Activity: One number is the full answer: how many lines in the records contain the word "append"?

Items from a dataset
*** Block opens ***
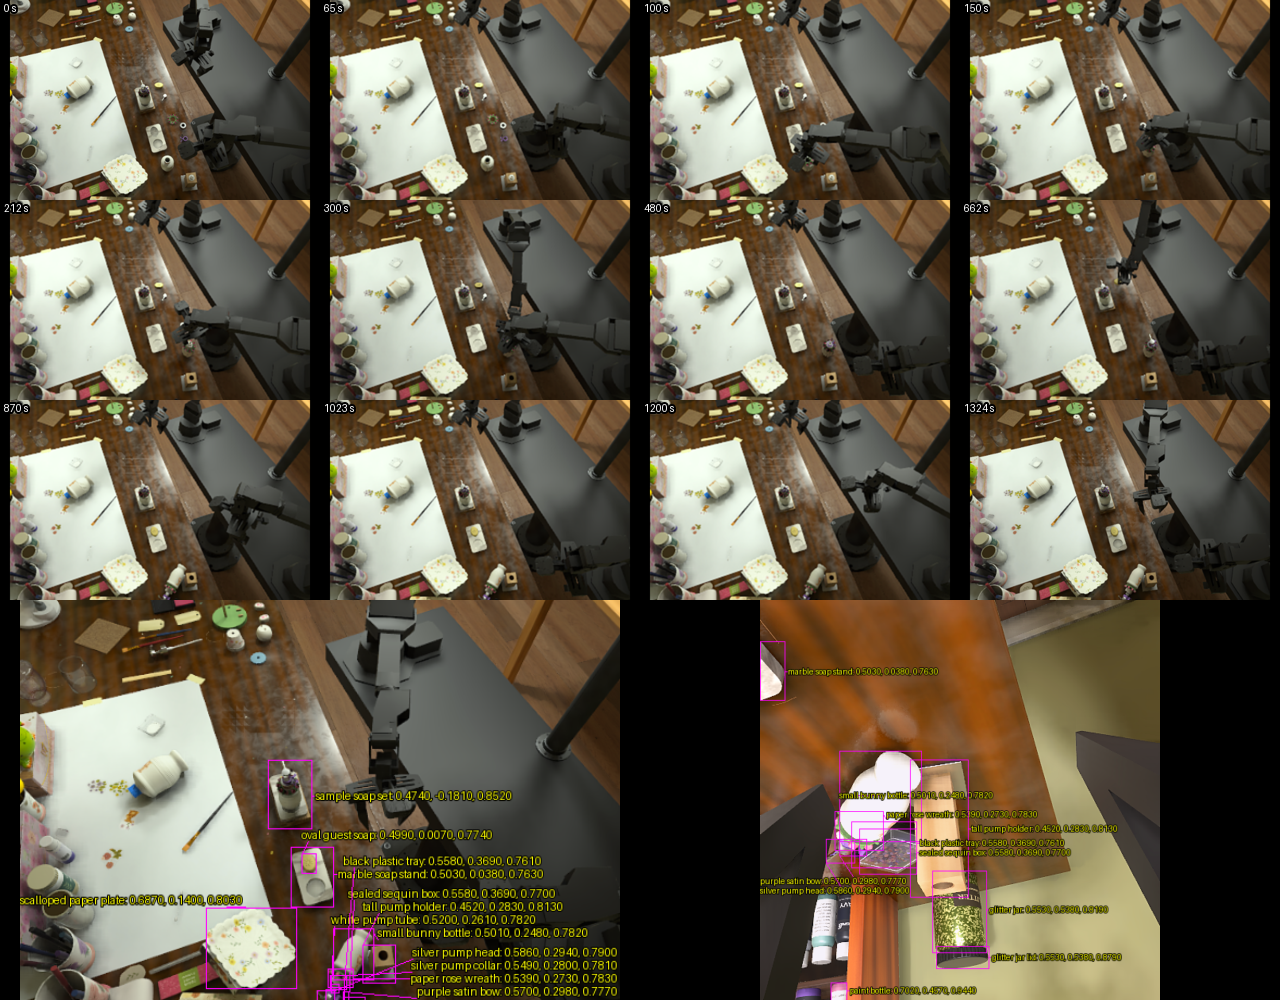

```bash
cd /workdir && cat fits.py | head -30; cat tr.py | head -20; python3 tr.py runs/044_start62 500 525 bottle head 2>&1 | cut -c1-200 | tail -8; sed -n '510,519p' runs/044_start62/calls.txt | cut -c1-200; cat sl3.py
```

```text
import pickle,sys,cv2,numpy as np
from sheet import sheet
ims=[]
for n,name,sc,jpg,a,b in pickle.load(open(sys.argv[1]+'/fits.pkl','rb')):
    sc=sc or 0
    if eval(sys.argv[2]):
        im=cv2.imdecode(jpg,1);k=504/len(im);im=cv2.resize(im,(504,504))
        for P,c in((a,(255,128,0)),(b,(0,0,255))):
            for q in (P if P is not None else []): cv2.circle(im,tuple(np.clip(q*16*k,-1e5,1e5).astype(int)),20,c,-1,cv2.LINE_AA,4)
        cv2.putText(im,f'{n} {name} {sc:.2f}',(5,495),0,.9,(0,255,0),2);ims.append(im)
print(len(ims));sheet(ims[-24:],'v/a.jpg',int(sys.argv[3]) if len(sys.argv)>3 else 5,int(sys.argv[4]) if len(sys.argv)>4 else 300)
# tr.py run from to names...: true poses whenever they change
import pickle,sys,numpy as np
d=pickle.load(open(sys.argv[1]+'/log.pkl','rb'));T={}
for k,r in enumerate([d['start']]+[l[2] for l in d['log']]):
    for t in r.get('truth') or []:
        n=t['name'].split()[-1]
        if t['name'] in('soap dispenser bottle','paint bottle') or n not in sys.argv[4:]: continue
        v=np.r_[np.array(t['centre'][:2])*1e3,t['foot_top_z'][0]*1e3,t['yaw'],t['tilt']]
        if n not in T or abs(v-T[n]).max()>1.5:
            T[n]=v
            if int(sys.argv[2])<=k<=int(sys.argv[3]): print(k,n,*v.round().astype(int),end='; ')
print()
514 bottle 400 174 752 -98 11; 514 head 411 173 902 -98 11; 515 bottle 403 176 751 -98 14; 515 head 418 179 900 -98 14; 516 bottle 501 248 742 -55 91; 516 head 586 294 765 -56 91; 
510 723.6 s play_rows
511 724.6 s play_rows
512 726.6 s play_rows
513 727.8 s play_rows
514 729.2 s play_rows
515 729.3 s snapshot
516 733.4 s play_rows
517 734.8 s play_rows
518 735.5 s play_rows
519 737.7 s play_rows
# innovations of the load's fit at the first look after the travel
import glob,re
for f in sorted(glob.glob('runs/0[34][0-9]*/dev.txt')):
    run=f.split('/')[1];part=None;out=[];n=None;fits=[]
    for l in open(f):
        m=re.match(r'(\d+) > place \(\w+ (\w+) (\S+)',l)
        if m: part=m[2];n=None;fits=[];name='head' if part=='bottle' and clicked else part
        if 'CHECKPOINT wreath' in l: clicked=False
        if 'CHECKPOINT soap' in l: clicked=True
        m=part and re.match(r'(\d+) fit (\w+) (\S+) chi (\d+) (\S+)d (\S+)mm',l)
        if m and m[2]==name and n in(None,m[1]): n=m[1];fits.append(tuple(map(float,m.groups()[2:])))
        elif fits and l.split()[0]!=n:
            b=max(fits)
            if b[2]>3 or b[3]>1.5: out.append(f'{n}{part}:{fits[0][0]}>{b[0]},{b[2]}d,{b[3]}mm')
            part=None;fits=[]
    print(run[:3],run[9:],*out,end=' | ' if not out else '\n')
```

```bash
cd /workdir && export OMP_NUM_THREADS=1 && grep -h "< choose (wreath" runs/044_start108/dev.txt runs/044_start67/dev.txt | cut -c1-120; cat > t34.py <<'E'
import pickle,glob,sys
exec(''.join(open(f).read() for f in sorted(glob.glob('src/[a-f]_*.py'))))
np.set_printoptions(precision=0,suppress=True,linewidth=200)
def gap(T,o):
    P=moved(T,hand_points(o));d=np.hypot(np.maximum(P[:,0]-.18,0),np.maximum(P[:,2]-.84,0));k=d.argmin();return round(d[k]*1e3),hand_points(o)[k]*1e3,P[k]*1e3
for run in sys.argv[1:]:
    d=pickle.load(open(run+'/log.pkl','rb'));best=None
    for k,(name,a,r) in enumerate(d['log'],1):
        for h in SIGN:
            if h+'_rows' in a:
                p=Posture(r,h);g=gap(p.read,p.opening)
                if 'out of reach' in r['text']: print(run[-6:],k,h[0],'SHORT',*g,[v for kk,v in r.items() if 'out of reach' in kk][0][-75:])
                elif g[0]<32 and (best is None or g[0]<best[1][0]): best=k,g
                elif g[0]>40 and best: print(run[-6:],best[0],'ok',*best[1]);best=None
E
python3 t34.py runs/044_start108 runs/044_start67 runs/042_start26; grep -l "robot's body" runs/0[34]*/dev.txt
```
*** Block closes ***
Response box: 3